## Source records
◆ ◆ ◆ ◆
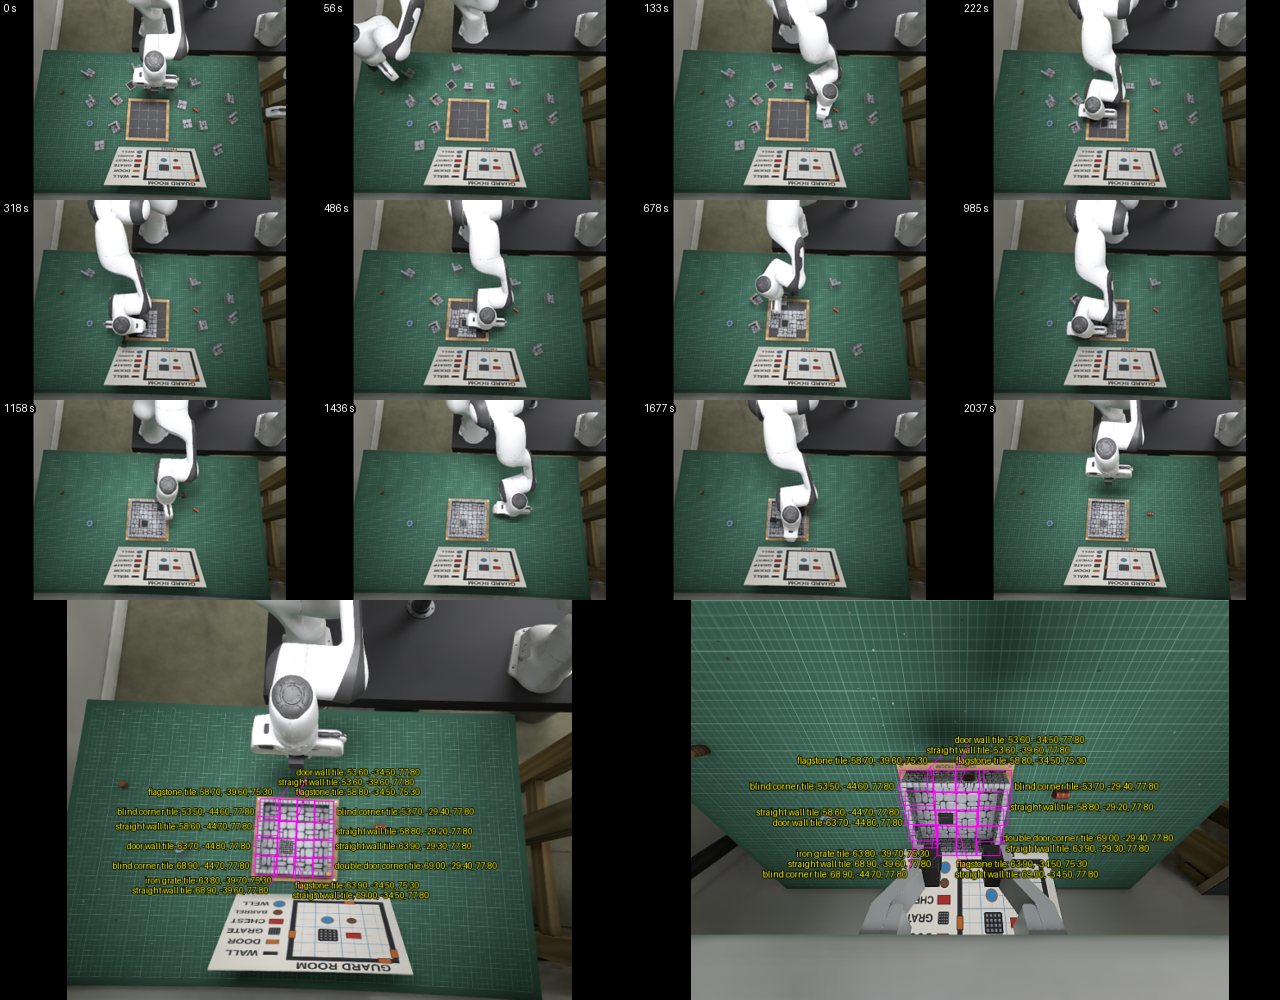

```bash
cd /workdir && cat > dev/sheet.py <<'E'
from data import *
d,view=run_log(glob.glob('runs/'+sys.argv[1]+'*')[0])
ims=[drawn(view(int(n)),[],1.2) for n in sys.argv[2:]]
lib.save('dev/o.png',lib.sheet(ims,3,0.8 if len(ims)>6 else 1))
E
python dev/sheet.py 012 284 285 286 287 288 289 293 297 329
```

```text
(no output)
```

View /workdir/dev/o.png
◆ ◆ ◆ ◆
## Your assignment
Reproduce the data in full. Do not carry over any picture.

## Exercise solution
```bash
cd /workdir && cat > dev/sheet.py <<'E'
from data import *
d,view=run_log(glob.glob('runs/'+sys.argv[1]+'*')[0])
ims=[drawn(view(int(n)),[],1.2) for n in sys.argv[2:]]
lib.save('dev/o.png',lib.sheet(ims,3,0.8 if len(ims)>6 else 1))
E
python dev/sheet.py 012 284 285 286 287 288 289 293 297 329
```

```text
(no output)
```

View /workdir/dev/o.png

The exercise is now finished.